If you’re a sports fan, you’re probably familiar with sports stars being little more than walking billboards. They are often parties to extremely lucrative deals in exchange of parading around the world featuring the logos or products of whoever is willing to throw enough money at them. While we basically accept these situations as facts of life, I think many like to imagine that art in general, and music in particular, are (or at least should be) free of that sort of corporate influence. But they’re not.
While product placements in movies started a long time ago, in the case of music it first started in the world of hip hop and pop. Music videos by the likes of Avril Lavigne, Britney Spears, Lady Gaga, Nicki Minaj, Ke$ha, 50 Cent, Drake, Lil’ Wayne and Pitbull are full of them. Sometimes they are done subtly, like a camera “casually” panning over a watch or a phone, and others shamelessly, like when a performer explicitly references the product by name. This continues outside of their music, of course, as they effectively become puppets of the brands they represent, parading around the world branding overpriced Beats by Dr. Dre headphones, or furiously removing lint from their pants, in order to secure more money.

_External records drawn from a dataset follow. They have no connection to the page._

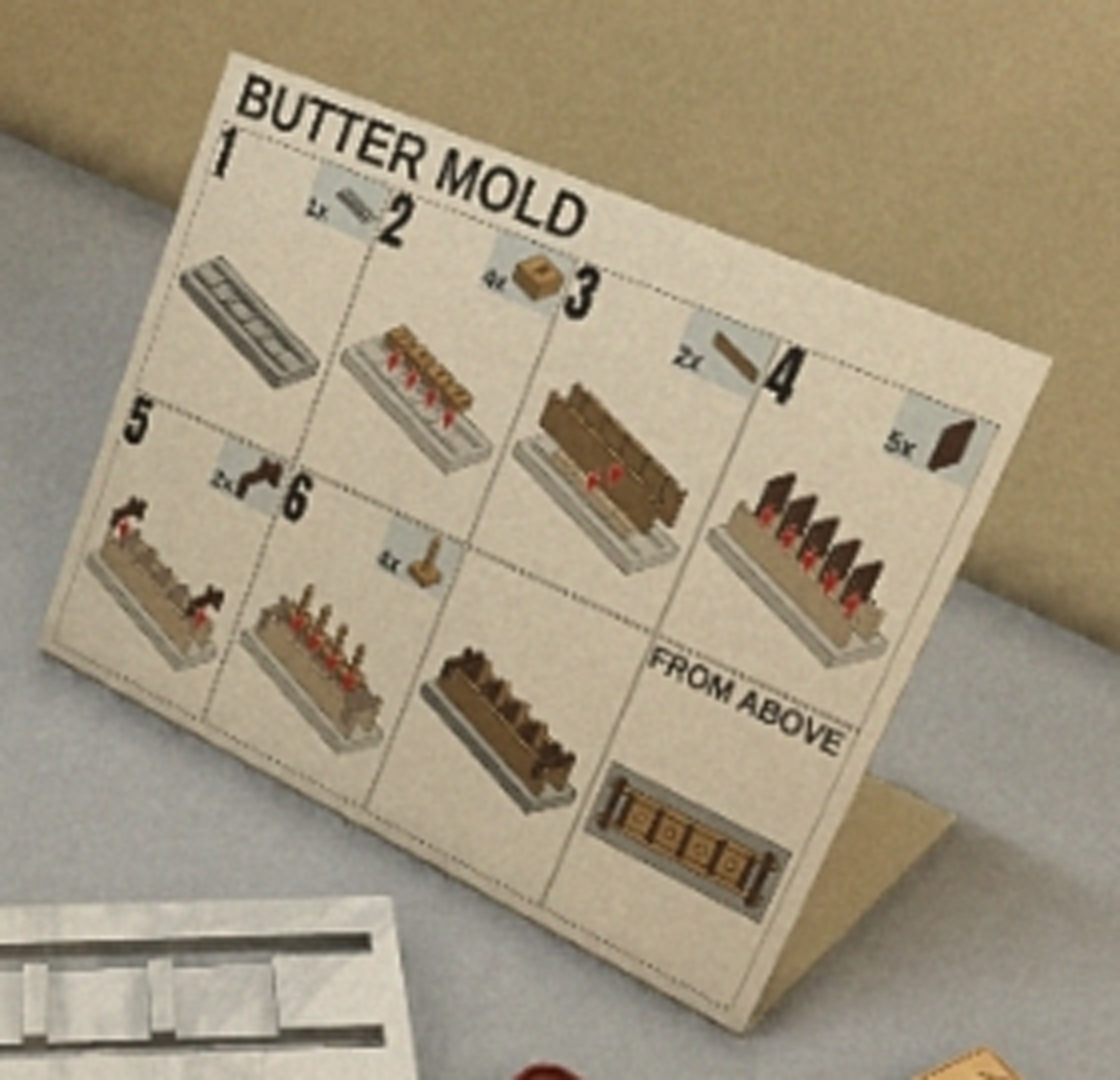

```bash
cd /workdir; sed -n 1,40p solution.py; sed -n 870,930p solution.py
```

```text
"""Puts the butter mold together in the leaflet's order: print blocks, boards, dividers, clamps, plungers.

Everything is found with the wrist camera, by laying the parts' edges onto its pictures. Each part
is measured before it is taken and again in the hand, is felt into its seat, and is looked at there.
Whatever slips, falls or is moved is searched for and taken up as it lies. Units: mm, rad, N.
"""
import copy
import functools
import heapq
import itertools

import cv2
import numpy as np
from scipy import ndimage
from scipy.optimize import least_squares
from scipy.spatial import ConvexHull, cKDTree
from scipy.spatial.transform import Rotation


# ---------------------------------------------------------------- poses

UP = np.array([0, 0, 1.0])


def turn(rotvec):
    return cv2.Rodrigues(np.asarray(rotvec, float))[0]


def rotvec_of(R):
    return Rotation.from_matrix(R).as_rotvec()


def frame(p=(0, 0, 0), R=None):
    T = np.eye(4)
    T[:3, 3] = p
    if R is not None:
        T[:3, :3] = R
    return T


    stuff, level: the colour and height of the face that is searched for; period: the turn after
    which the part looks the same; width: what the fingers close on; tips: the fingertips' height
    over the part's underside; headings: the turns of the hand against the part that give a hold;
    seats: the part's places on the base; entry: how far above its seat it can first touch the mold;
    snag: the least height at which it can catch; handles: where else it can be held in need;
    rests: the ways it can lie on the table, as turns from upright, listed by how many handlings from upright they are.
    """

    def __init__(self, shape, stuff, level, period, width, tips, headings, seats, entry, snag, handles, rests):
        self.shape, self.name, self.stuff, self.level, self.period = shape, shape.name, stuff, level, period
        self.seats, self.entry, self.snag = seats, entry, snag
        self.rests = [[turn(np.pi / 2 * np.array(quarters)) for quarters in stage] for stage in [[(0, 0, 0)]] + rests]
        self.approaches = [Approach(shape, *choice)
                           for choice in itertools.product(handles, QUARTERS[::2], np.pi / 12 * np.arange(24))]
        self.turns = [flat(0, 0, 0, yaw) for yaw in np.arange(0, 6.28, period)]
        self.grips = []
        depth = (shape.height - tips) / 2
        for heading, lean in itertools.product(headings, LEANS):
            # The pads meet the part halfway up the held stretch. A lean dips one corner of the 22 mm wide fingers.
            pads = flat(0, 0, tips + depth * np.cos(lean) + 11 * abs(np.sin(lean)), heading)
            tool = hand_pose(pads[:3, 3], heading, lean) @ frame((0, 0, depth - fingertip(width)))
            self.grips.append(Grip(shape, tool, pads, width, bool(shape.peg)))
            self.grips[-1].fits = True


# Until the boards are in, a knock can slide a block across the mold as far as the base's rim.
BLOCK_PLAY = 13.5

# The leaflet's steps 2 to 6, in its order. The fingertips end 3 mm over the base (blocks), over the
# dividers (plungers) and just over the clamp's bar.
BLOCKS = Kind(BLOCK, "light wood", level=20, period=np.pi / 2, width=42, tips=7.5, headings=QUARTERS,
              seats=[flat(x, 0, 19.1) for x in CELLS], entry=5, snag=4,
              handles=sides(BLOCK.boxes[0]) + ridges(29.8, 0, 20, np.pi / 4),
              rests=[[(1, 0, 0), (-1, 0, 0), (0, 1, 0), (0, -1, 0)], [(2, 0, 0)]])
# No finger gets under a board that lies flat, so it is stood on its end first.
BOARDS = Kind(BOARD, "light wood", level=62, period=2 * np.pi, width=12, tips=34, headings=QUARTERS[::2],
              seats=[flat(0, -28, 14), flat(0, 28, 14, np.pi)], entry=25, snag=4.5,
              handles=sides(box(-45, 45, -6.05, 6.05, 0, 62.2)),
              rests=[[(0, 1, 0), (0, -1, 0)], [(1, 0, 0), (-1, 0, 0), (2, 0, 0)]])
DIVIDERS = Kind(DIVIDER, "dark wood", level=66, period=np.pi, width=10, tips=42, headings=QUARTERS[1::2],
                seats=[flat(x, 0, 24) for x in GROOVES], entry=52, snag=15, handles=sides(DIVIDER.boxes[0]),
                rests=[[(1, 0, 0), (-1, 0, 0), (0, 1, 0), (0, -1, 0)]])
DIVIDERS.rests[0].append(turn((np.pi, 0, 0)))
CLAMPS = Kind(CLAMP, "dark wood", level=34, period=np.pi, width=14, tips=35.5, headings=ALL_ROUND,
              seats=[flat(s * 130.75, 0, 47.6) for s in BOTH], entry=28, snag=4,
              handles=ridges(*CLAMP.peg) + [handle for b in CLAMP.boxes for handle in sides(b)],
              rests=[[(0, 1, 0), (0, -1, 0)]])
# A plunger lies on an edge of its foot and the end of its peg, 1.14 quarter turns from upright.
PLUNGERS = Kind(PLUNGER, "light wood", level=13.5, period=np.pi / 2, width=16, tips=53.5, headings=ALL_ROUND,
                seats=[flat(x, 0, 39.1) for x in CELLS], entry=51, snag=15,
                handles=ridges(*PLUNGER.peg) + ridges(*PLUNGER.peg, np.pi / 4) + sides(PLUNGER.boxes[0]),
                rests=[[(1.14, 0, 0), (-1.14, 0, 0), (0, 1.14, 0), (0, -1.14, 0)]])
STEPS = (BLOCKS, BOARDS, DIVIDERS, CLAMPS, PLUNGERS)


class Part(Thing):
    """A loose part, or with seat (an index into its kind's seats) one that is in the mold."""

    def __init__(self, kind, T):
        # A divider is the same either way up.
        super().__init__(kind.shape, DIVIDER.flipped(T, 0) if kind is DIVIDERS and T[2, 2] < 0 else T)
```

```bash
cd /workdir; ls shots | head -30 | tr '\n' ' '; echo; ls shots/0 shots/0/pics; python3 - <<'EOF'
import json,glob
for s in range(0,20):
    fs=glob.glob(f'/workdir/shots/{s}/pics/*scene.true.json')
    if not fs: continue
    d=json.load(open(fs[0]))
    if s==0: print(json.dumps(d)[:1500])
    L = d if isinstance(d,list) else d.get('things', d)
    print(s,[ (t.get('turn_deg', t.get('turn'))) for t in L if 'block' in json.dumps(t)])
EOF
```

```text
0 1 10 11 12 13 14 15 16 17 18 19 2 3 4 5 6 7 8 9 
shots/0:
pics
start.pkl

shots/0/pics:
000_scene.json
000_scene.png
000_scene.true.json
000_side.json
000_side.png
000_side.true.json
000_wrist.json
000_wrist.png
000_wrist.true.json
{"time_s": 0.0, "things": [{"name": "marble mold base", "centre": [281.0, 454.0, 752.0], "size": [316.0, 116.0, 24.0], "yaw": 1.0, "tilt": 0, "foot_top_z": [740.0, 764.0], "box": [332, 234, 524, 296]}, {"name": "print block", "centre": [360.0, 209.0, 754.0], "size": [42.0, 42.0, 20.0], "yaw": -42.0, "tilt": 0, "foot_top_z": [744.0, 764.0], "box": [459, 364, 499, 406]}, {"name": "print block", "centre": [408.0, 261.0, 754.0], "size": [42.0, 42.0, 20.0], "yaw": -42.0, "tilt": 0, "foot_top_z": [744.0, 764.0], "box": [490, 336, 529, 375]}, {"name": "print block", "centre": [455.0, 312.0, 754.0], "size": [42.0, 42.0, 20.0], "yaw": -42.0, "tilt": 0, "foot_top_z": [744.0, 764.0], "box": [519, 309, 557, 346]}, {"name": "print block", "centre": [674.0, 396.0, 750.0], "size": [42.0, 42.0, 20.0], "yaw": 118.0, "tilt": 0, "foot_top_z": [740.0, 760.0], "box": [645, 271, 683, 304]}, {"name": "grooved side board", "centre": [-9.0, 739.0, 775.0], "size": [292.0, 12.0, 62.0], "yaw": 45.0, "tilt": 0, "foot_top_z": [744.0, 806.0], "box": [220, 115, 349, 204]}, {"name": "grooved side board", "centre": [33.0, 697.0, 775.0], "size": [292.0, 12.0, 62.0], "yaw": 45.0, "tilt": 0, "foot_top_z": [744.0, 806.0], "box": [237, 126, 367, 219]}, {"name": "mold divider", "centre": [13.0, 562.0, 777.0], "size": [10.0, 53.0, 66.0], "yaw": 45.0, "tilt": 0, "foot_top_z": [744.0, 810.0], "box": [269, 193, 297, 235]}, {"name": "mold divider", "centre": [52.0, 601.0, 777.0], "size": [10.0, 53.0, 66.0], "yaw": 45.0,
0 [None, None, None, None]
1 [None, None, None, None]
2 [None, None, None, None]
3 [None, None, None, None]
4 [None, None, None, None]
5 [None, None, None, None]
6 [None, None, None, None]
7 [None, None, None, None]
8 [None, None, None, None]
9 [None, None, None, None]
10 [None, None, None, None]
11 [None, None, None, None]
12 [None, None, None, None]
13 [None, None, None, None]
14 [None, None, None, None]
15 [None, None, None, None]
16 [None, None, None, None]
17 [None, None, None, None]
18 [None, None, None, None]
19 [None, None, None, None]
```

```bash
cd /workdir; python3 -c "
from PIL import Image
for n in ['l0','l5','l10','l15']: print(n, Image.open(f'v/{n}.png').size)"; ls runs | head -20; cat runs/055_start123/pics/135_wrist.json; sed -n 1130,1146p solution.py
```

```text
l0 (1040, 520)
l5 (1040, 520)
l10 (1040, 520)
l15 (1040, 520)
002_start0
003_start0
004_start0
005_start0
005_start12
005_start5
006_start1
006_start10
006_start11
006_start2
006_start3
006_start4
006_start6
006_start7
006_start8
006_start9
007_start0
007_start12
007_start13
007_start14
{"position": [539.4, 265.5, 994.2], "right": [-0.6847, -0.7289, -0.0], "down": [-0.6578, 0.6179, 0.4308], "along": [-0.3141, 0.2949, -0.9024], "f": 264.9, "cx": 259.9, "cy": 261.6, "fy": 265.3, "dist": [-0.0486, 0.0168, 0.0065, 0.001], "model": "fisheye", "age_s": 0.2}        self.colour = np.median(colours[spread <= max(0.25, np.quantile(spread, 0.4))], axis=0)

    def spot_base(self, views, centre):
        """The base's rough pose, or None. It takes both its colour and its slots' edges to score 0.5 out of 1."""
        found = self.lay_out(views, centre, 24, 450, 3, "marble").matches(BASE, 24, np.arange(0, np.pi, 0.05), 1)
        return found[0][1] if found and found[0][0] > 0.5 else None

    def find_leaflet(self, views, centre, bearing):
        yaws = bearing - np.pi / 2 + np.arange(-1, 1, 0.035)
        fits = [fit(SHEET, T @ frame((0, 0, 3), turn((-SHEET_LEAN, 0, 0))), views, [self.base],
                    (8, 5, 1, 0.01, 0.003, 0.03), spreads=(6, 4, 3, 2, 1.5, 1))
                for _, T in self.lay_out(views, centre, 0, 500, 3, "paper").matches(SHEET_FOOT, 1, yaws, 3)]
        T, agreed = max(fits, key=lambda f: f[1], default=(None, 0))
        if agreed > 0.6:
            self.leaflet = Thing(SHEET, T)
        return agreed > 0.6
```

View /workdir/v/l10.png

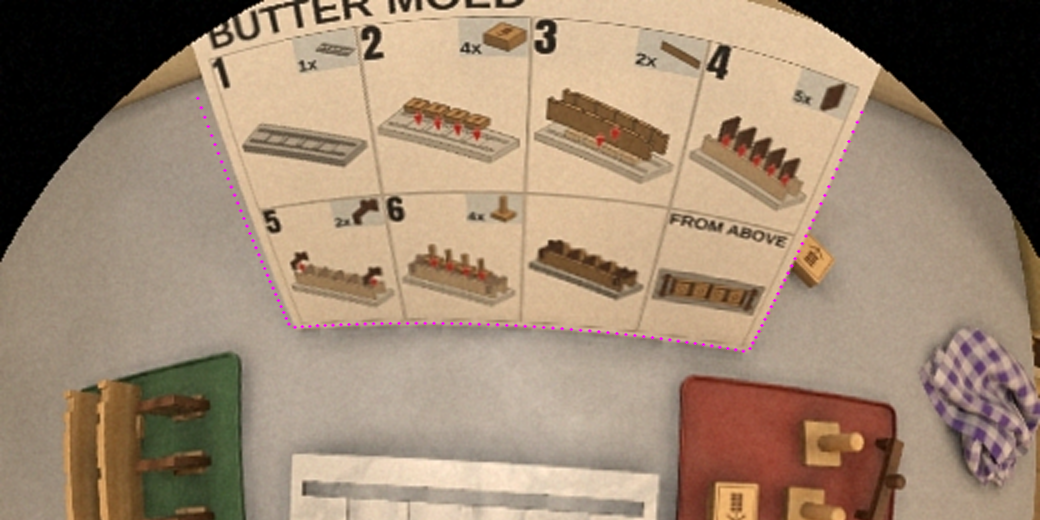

Of course, you’re probably thinking that this is the kind of thing that is to be expected from rap, hip hop, and pop, due to their mainstream appeal. The problem, however, is that this situation is not limited to them and, as rock and heavy metal increase in popularity, more and more products seek the endorsement of heavier artists.
Take the case of Ozzy Osbourne, whose wife first sold out by making that cringe-inducing reality show of The Osbournes, and then humiliated even further by selling video games, butter and cellphones, and (together with Justin Bieber) endorsing an appliances’ store, all while making jokes about his dementia and slurred speech. Kiss is, of course, another clear example, with Gene Simmons‘ shameful reality show also working as a product-placement extravaganza.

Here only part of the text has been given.